We performed a cytokine antibody array using a mouse XL cytokine array kit (Cat. ARY028, R&D Systems, USA) following the instructions of the manufacturer. In brief, after treatment with 50 μg A549-derived exosomes or an equal volume of PBS for 24 h, the supernatant of BMMCs was collected, and the particulates were removed by centrifugation. Diluted supernatants (1:3) and the membranes in the kit were incubated on a rocking platform shaker at 4 °C overnight. After washing, the detection antibody cocktail was added to each membrane for one hour, followed by washing and addition of streptavidin–horseradish peroxidase for 30 min.
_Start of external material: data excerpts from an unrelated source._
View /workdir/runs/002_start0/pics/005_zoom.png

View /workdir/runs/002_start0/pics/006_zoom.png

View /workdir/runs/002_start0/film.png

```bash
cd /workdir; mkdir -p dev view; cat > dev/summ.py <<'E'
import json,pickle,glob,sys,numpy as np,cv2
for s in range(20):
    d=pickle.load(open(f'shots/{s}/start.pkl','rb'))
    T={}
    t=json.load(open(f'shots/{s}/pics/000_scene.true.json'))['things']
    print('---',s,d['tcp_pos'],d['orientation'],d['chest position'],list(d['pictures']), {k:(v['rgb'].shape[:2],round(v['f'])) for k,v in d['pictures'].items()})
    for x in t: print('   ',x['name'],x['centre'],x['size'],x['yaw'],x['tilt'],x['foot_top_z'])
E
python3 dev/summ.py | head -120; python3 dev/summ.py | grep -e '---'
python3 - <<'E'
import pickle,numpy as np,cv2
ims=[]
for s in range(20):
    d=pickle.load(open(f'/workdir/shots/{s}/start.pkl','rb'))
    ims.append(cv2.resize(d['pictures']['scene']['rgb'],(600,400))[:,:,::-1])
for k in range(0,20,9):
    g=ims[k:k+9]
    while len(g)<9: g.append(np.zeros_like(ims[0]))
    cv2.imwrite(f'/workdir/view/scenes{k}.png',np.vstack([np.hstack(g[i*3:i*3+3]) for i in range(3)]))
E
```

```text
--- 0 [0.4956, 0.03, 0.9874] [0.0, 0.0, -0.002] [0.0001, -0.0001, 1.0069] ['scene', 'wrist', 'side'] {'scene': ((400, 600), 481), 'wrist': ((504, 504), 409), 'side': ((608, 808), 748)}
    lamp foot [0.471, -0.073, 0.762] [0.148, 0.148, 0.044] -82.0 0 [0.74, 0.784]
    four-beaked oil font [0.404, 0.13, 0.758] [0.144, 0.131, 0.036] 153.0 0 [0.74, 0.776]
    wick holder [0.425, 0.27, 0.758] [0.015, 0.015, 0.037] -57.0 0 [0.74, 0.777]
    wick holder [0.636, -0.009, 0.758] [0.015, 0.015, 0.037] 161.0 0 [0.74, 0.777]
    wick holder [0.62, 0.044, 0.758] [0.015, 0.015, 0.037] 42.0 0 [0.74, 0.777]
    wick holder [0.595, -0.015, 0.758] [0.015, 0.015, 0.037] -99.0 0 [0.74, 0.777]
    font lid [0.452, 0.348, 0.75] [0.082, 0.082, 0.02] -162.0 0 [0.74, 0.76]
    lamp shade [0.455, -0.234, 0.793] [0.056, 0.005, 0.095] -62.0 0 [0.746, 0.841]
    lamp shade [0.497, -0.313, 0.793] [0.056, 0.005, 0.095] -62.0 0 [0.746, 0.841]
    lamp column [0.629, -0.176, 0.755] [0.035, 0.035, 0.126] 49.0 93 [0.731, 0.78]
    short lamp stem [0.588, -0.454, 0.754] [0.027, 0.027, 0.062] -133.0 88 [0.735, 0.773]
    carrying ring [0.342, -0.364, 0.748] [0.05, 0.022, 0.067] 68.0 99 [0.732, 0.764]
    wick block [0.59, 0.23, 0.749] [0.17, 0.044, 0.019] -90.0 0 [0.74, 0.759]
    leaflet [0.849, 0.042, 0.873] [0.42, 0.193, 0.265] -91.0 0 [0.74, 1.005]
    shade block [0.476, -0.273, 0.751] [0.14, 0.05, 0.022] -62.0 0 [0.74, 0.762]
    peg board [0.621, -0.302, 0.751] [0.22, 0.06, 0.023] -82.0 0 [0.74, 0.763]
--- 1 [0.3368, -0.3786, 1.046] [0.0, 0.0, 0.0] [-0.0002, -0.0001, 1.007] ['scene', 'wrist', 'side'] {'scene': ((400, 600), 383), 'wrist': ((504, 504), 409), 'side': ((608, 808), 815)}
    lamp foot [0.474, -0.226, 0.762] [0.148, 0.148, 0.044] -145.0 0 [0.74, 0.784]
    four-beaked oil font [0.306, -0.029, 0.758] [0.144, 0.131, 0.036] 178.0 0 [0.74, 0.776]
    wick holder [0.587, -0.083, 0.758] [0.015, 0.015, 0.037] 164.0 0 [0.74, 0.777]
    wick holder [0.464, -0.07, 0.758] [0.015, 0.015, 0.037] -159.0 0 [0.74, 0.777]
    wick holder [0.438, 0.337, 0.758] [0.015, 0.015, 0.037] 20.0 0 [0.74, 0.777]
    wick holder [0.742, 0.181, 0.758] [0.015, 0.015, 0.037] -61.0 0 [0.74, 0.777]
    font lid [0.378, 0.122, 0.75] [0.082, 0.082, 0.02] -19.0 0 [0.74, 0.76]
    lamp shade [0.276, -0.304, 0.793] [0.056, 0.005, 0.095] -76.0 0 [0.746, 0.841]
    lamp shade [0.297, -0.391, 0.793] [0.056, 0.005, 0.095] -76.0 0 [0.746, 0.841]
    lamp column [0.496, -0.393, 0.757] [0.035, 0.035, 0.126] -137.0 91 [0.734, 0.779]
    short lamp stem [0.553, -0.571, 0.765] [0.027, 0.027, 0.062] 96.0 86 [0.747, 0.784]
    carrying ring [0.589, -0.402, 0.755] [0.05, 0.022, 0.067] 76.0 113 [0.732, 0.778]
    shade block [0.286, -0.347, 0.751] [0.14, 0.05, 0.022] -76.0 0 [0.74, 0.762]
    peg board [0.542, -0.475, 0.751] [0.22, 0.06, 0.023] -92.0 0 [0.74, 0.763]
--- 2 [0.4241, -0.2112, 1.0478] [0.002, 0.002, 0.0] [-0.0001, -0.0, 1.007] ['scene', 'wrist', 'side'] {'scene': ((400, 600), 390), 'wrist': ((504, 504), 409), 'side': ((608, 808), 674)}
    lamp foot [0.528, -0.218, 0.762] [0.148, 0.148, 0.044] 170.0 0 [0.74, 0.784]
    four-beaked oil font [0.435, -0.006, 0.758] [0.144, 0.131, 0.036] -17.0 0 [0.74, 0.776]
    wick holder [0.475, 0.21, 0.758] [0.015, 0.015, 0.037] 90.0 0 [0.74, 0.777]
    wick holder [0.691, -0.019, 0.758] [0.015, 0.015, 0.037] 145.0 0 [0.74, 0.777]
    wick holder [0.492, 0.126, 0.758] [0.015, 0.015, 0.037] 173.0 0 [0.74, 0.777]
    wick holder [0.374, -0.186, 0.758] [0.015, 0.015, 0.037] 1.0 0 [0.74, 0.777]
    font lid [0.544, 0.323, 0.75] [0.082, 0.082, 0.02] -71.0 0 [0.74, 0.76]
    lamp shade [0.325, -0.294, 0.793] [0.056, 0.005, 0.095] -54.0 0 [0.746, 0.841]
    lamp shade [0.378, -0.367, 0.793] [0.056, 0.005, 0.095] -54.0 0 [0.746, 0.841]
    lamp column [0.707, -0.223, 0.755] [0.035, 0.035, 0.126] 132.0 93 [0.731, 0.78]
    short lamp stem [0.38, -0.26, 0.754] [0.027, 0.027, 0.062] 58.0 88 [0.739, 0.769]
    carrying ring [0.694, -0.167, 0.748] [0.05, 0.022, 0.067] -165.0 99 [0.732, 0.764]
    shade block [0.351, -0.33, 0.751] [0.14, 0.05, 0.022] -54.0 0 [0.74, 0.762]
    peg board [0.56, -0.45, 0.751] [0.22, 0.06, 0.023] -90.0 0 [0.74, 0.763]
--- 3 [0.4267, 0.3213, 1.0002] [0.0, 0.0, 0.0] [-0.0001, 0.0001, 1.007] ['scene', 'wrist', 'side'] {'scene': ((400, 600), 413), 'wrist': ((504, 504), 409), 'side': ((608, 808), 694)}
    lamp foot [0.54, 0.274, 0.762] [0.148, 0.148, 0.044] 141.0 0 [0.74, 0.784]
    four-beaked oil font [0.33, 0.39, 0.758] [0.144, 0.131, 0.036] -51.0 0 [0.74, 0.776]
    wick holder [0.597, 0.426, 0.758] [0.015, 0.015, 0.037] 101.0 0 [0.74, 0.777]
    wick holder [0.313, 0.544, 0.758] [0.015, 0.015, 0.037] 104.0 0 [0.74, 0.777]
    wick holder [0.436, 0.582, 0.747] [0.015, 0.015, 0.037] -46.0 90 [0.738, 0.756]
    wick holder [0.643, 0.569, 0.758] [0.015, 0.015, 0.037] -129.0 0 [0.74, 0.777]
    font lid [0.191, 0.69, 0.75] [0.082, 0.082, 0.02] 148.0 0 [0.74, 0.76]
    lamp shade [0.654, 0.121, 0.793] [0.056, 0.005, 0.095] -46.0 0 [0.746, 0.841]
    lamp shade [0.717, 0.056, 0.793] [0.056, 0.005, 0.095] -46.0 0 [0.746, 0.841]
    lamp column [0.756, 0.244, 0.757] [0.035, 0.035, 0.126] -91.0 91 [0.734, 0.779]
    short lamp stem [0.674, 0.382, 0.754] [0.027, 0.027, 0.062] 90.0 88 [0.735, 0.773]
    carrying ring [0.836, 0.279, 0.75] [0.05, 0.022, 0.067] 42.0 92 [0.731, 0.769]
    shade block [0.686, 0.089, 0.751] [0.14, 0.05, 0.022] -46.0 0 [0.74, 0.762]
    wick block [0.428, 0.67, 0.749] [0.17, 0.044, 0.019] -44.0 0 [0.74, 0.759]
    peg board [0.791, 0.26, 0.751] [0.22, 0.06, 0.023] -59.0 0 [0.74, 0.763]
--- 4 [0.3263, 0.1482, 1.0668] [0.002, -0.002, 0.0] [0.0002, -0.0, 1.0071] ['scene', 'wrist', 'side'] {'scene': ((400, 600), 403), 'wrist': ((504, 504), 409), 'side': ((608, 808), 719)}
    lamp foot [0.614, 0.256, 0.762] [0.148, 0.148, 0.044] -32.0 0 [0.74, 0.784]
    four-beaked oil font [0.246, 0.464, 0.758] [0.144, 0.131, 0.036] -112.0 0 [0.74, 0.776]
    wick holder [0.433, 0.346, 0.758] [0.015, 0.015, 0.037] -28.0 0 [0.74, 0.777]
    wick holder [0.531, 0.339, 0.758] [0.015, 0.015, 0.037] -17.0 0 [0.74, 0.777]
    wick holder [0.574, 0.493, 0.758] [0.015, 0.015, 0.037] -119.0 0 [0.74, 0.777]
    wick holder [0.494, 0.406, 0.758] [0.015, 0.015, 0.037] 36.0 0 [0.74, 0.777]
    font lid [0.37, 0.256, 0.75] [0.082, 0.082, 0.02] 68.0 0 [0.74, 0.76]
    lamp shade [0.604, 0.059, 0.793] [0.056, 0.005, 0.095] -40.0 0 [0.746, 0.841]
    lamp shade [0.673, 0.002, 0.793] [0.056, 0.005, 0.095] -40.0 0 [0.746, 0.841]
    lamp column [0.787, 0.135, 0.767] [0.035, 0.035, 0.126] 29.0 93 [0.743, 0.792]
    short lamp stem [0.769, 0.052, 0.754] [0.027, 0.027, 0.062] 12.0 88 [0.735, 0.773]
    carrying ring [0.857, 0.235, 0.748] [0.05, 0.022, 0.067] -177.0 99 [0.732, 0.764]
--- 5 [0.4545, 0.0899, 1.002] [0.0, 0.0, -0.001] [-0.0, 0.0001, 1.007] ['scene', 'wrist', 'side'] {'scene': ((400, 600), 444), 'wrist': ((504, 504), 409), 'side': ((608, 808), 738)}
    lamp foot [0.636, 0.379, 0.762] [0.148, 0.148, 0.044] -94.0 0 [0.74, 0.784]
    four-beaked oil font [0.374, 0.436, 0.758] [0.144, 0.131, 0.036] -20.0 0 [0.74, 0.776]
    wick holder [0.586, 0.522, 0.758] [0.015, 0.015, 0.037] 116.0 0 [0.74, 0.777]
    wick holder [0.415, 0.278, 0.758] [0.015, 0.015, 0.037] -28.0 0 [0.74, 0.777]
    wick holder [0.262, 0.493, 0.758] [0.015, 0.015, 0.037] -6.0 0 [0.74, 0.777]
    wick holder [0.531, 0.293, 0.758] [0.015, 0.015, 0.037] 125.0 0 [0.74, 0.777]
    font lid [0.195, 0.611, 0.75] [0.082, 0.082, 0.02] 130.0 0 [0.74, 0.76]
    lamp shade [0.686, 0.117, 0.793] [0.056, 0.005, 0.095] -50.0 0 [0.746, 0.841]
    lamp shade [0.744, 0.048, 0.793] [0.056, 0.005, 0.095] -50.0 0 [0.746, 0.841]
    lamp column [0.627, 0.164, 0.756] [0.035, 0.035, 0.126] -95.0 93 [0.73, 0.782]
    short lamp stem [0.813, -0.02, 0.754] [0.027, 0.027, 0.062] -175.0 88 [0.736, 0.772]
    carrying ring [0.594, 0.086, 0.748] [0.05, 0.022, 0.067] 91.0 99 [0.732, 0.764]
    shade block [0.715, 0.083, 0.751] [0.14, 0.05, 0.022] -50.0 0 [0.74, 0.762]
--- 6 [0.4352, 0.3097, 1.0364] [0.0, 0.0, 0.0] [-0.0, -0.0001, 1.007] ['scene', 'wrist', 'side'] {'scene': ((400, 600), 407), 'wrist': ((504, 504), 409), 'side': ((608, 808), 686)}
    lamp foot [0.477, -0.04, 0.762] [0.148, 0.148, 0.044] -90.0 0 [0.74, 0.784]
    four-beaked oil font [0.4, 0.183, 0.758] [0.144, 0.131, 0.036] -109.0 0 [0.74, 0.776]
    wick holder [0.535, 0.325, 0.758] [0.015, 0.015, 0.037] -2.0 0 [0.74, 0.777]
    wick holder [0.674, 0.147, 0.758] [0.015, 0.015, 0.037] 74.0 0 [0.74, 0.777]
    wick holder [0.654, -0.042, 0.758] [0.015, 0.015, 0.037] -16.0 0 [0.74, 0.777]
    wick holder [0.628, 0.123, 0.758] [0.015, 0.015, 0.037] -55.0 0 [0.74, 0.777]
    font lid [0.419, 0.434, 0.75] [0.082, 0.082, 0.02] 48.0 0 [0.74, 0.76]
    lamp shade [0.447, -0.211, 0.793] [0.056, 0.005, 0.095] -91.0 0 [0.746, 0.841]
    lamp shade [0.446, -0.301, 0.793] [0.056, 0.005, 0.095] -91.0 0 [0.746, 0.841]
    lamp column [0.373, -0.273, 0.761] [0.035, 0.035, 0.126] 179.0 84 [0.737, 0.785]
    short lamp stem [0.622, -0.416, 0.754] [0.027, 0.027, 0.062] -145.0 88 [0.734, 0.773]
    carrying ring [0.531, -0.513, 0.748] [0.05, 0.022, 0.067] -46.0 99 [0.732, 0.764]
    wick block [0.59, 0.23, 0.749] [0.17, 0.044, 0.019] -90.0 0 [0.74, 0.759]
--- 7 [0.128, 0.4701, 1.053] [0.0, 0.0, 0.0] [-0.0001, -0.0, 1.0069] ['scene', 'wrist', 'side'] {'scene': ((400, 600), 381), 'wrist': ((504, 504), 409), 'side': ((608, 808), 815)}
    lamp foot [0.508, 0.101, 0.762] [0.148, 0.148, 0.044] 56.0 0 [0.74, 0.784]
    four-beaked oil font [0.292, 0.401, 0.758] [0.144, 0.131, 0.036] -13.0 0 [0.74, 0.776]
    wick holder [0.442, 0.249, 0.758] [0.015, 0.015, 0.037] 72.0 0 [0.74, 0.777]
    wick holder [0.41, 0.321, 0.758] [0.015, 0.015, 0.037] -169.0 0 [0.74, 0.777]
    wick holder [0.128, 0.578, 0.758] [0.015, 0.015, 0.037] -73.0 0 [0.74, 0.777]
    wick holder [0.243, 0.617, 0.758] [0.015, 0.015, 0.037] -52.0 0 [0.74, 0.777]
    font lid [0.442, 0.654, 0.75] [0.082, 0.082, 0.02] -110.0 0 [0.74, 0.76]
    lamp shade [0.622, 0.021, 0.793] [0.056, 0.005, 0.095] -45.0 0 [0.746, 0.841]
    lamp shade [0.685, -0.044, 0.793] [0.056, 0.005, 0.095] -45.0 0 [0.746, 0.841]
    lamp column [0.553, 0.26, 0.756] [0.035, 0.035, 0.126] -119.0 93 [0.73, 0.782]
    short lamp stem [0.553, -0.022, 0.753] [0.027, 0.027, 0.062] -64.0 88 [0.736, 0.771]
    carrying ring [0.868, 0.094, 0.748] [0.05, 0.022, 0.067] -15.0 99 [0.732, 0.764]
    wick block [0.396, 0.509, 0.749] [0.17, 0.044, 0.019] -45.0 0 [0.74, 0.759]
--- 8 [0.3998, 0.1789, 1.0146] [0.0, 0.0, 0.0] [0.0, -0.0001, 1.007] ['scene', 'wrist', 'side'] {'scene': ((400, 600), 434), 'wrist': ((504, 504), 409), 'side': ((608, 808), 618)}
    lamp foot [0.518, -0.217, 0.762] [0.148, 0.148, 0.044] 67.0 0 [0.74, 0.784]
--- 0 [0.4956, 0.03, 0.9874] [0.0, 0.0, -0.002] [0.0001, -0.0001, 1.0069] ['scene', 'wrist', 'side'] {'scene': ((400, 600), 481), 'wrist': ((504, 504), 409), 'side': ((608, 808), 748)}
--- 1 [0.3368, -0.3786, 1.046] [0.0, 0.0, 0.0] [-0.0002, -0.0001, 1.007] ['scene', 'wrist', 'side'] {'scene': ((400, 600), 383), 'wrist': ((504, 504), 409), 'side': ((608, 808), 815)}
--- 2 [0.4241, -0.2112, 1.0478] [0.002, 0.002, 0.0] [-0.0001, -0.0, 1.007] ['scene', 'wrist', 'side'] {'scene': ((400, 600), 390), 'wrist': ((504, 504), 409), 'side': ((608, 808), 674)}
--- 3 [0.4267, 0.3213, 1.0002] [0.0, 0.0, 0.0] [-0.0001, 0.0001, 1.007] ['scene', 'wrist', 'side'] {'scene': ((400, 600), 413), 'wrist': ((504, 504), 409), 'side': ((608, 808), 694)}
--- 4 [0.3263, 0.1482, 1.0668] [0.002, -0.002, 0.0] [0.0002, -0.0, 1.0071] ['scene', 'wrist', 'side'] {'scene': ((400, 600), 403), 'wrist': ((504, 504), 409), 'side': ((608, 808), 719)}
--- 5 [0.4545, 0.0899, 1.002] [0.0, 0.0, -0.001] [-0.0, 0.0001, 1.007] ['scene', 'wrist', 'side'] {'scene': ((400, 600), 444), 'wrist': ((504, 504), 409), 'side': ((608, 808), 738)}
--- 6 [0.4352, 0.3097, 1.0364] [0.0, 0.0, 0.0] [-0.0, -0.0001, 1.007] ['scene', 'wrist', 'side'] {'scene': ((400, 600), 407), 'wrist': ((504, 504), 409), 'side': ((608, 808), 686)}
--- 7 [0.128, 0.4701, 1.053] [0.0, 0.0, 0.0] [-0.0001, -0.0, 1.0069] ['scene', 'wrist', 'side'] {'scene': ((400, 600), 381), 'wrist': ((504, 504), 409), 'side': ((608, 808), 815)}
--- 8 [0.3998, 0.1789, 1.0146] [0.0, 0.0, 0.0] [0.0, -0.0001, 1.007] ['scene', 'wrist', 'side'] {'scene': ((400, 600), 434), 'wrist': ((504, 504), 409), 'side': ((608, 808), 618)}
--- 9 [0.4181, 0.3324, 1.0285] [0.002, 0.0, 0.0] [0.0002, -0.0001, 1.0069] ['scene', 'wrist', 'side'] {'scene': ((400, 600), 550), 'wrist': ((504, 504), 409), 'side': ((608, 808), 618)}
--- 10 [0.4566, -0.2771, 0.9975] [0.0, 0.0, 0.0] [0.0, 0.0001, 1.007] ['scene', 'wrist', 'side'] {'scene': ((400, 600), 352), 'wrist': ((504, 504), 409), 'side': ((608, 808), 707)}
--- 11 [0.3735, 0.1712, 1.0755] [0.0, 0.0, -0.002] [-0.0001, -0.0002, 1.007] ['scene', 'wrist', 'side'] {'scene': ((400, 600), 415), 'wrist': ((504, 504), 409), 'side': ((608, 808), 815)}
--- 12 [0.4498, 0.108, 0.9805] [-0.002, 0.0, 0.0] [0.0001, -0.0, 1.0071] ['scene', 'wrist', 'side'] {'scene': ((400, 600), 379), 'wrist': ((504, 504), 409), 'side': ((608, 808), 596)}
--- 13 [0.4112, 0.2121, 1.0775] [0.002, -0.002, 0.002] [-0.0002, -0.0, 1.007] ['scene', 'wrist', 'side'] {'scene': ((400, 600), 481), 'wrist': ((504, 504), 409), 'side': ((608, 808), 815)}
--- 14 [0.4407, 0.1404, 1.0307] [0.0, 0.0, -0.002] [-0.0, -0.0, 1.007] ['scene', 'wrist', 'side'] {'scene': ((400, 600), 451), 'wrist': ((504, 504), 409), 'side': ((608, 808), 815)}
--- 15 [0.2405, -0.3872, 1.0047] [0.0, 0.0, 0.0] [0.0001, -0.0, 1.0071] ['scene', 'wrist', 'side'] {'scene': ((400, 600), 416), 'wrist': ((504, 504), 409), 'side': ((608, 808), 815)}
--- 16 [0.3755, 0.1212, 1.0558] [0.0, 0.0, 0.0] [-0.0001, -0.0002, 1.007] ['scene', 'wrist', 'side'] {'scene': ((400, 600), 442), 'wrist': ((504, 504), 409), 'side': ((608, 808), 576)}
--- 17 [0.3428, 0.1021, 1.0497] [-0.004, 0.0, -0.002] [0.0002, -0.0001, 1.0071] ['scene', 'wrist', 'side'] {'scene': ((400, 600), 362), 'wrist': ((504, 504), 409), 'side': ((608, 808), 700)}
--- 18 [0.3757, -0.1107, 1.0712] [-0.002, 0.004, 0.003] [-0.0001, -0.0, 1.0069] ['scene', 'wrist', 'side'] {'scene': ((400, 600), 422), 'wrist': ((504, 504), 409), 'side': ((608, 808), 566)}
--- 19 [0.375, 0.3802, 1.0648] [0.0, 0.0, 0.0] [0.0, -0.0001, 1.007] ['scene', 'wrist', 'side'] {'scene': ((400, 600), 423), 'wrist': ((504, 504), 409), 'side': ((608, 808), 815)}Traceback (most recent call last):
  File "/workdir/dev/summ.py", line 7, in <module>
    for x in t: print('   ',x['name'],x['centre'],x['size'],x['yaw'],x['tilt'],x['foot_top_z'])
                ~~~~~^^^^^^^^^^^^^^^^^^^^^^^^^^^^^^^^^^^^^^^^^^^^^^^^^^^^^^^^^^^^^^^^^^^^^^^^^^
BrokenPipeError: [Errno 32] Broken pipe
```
After another round of washing and addition of Chemi Reagents Mix, immunoblot images were captured using a Tanon system, and the intensity of each spot was analyzed using Image J software.

Western blotting

Western blotting was performed as previously described. Briefly, exosomes and cell lysates were prepared using RIPA Lysis Buffer (Beyotime, China) supplemented with protease and phosphatase inhibitors (Bimake, USA). Proteins were separated by SDS-PAGE and transferred onto PVDF membranes. The membranes were blocked for 30 min in a blocking solution and incubated overnight at 4 °C with various primary antibodies (anti-TSG101, anti-Calnexin, anti-GAPDH, Abcam, USA; anti-CD81, Santa Cruz Biotech, Germany). After incubation with secondary antibodies for 1 h at room temperature, chemiluminescence detection was performed using the Omni-ECL™ Pico Light Chemiluminescence Kit (Epizyme Biotech, China).

Statistics

The statistical analysis was performed using SPSS 25.00, R (version 4.1.0), various R packages, and GraphPad Prism 8.0.2. The categorical variables were tested by the chi-square test. For continuous parameters, the t-test is used if the distribution is normal, and the Mann–Whitney U test if it is not normal. For all analyses, we defined statistical significance as p < 0.05.